Vol.25

フック

1991年 / 米
原題:HOOK
監督:スティーブン・スピルバーグ
キャスト:ロビン・ウィリアムズ / ダスティン・ホフマン /
     ジュリア・ロバーツ / ボブ・ホスキンズ / マギー・スミス

ピーターパンのように空を飛べたら……、ティンカーベルと冒険に旅立ちたい……と願った時代が誰にもあったはずだ。
映画「フック」は、大人になったピーターパン。空も飛べず、戦い方も忘れてしまったピーター・バニング(ロビン・ウィリアムズ)の物語だ。
彼はアメリカ在住の弁護士。妻のモイラと息子ジャック、娘のマギーの4人家族。携帯電話のホルダーを身につけ、家族と過ごす時間も仕事のことを忘れない。しかも、高所恐怖症……。
10年ぶりにロンドンに住むウェンディ(マギー・スミス)を訪ねた時のことだ。ジャックとマギーが、ネバーランドのフック船長(ダスティン・ホフマン)に誘拐されてしまう。それは、ネバーランドへ決着をつけに来いというフック船長のピーターパンへのメッセージだった。
子供たちを救い出すため、40歳のピーターパン、ピーター・バニングの冒険が始まる……。

昔、探した妖精ティンカーベルをジュリア・ロバーツが演じている。
飛べなくなってしまったピーターパンに彼女は語る。
All you need is one happy thought.
One happy thought will make you fly.
楽しいことや幸せを思い浮かべれば飛べるのだが、弁護士ピーター・バニングにはとても難しい。
だって彼は、自然保護区の買収が思うようにゆかなかった時、恐竜を引き合いに出してこんなことを言うのだから。
Tell them there're always been casualties of evolution.
Ask them if anybody misses the Tyrannosaurus Rex.
進化には犠牲がつきもので、誰もティラノサウルスに同情する奴なんていない。この性格ではティンカーベルでもピーターパン復活への道は遠い。

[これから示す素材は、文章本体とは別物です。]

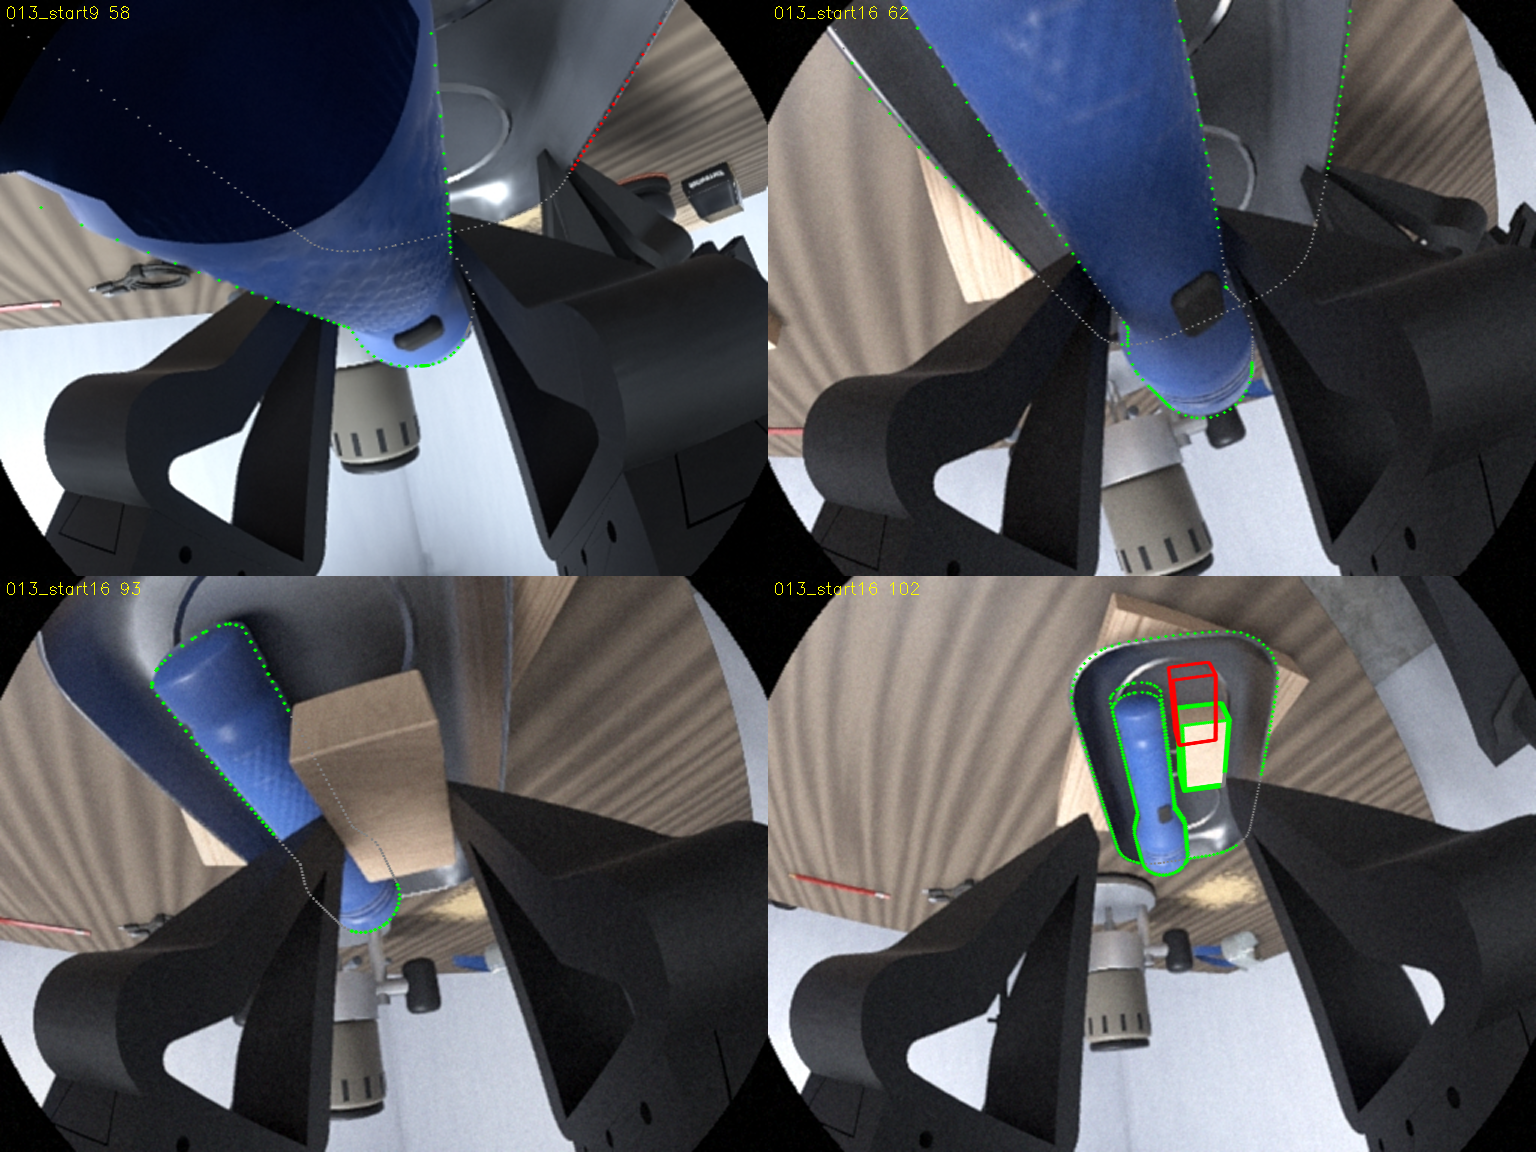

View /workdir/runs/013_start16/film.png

ネバーランドは時の止まったお伽の国だ。ピーターパンはウェンディの娘モイラと結婚し、空を飛ぶことを忘れ、楽しい時間を犠牲に大人への成長を望んだのだ。彼は、大人への進化の方向を誤っただけなのかもしれない。
ネバーランド以外の国では成長を止めることはできないけれども、例えば、僕らはフェバリットのモデルを手にする時、かつて子供時代のそれより遙かに大きな高性能の翼に気づく。どれほど忙しくとも、眠りから醒めきらぬ、夢とも現実とも解らない境目の世界、ネバーランドでなくてもね。